The Democrats were able to pass the national health care bill through the budget reconciliation procedure, but this was possible only because they had previously (before the Massachusetts special election) overcome a filibuster to pass the original bill. But they now find almost all their legislation blocked in the Senate.

This need not be! There are several ways a determined majority can overcome a filibuster, even without 60 votes. The easiest would be to simply change the rules of the Senate, so that debate can be ended by majority vote. Traditionally, changes in the rules were themselves subject to the filibuster — but it is not clear that this is so when a new Congress reconvenes. The issue is whether the rule allowing the filibuster is already in effect before the rules are adopted. Some argue that they are, because the Senate is a “continuing body” – with two-thirds of its membership continuing from the previous Congress. Others have maintained that the Senate is in the same situation as the House – the rules must be adopted with each new Congress. Provided the Democrats still have a majority, and are willing to stick together, Vice President Biden could simply rule that the Senate is not a continuing body. The Republicans could then appeal the parliamentary ruling, but that ruling could be upheld by majority vote.

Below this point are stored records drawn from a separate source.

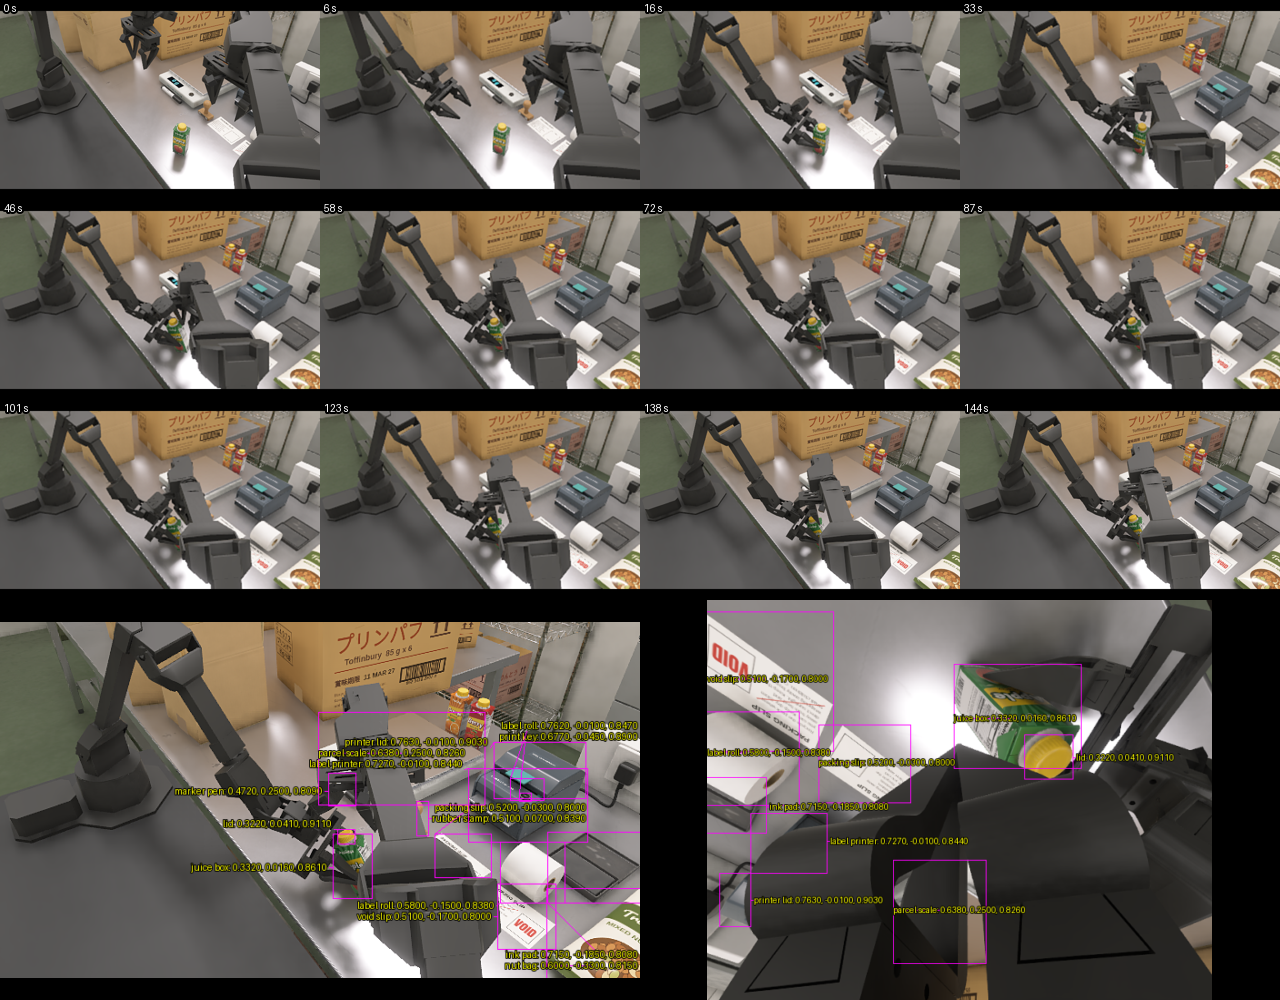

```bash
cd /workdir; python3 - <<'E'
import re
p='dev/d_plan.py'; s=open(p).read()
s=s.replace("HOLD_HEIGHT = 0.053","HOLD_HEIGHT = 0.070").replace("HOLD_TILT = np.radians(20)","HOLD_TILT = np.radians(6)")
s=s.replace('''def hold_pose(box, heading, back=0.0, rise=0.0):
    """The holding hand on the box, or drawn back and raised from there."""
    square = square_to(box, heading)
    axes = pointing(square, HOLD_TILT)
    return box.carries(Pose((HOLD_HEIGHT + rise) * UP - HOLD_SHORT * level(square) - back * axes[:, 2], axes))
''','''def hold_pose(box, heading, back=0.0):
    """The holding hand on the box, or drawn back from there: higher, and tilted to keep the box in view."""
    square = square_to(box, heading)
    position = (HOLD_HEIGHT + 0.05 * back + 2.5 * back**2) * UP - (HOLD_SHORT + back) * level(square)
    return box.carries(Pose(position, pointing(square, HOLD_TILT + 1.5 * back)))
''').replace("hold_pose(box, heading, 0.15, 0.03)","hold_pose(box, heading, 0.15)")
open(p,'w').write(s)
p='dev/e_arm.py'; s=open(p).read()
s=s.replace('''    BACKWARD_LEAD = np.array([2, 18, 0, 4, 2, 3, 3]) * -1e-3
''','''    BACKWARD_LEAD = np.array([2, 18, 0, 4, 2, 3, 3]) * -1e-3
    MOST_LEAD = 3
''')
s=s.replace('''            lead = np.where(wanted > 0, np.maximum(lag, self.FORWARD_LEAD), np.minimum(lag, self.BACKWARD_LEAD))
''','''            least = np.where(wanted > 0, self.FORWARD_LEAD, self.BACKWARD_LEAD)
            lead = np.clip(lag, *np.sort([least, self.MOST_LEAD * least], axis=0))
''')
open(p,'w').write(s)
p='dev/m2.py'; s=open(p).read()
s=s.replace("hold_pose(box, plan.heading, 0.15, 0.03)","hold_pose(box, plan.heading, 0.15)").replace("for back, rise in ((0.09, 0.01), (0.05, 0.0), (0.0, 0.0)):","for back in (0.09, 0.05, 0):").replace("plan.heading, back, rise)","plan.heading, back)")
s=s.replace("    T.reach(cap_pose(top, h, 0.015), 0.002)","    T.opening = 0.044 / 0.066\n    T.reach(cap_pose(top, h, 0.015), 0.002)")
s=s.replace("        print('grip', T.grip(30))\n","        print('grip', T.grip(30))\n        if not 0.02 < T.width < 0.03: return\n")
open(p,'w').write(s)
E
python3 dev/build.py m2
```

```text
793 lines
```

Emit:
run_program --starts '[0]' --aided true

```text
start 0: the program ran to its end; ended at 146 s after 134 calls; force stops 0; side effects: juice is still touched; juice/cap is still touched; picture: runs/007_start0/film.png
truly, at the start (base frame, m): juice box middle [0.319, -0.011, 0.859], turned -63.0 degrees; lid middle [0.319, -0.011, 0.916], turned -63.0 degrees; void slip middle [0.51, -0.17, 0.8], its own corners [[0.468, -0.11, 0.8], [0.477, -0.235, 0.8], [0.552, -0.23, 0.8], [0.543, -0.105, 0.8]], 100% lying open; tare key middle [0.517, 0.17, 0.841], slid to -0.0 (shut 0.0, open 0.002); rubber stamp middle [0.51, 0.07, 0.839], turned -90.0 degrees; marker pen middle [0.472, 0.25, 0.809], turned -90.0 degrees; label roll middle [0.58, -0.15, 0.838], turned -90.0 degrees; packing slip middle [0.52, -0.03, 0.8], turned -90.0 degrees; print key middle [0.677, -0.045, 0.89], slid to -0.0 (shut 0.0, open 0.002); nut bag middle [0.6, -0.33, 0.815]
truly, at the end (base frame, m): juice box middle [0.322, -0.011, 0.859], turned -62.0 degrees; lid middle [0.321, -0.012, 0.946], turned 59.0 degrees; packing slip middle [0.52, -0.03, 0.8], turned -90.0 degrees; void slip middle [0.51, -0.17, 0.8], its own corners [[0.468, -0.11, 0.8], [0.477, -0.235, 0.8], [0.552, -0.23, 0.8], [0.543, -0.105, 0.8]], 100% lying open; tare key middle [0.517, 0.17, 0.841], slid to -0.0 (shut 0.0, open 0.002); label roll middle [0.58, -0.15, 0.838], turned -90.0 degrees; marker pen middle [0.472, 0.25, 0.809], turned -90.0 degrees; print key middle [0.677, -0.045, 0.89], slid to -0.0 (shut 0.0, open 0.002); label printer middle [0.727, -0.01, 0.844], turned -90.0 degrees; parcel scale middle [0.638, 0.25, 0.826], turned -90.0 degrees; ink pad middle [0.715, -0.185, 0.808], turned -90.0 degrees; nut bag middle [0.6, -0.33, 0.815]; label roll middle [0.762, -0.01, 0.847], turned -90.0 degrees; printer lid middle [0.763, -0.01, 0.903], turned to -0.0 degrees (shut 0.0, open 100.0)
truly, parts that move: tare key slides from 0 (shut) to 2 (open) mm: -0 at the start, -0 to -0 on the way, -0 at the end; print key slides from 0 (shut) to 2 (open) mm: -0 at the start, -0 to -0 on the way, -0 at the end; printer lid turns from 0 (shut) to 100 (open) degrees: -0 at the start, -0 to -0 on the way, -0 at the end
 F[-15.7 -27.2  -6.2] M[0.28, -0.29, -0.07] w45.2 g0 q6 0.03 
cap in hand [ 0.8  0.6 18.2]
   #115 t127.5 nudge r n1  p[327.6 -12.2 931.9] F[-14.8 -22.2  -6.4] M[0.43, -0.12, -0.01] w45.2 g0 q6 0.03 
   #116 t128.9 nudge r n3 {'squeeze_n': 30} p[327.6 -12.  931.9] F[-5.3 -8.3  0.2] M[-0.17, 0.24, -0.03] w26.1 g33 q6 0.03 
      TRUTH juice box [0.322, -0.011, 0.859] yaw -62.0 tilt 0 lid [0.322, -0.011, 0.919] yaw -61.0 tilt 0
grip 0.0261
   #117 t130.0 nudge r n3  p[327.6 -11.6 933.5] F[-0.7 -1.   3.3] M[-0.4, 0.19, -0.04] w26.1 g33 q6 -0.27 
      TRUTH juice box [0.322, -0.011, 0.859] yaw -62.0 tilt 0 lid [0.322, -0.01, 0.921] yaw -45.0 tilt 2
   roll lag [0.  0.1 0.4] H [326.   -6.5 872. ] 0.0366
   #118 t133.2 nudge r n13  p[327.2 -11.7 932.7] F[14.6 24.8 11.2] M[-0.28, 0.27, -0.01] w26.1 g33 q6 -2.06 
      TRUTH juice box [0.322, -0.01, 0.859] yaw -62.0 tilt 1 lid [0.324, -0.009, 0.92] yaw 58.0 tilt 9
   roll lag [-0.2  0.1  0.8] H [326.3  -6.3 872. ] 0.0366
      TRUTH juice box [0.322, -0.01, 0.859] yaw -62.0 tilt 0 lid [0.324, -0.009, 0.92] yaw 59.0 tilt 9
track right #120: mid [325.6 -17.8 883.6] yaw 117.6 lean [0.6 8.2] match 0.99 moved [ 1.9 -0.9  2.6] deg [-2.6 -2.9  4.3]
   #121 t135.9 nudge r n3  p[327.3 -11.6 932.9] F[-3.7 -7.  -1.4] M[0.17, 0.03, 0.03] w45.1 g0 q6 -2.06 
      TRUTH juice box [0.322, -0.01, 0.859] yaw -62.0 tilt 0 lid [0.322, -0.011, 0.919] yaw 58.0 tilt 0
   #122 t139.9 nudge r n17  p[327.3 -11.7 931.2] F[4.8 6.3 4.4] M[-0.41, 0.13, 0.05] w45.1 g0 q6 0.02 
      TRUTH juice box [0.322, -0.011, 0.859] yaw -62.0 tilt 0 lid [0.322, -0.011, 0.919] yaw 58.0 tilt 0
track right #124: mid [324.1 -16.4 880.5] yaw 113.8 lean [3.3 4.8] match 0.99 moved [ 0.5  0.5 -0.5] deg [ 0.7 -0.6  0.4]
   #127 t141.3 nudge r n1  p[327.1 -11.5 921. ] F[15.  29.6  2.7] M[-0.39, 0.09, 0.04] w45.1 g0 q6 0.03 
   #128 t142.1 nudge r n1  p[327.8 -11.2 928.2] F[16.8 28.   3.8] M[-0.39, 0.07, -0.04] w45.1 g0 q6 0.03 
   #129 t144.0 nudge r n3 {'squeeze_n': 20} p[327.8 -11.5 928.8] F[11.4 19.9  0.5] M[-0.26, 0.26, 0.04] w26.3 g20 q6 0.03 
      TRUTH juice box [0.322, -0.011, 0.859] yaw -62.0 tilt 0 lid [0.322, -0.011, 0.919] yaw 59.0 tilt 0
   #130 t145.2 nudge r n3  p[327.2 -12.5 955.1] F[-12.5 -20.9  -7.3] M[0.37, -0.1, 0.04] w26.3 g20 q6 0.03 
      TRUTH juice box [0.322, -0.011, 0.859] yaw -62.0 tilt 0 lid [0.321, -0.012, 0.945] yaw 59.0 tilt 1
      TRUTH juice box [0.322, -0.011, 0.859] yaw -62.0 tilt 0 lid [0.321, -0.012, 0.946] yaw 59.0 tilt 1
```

More drastically, Biden might accept the strong case that can be made that the filibuster is unconstitutional (since, among other things, it violates the one-person, one-vote principle). In that case, he would not have to wait until January, but could act right now, when the Senate comes back into session.

Failing a rules change, the Democrats could also make political gains by forcing the Republicans to really filibuster. These days we have a sort of virtual filibuster — the minority says “we are filibustering,” and the majority says, “Oh, all right then,” and drops the issue. That way, the public sees that Congress is not doing anything, but they don’t really see why. Imagine how it would different if Republican senators were standing up and reading phone books in order to block a minimum wage bill.

So it can be done! And it should be — there’s nothing democratic about minority rule. The real issue is why the Democrats don’t do it. I fear that the answer is that they (or too many of them) are corrupted by the benefits they can get from it themselves, the opportunity to serve a district interest (or a major contributor) by putting a hold on a bill until their concerns are met.  As long as this is the norm, we will continue to see an ineffective Congress. This will only change if public awareness of the filibuster rises to the level it had in the 1960s.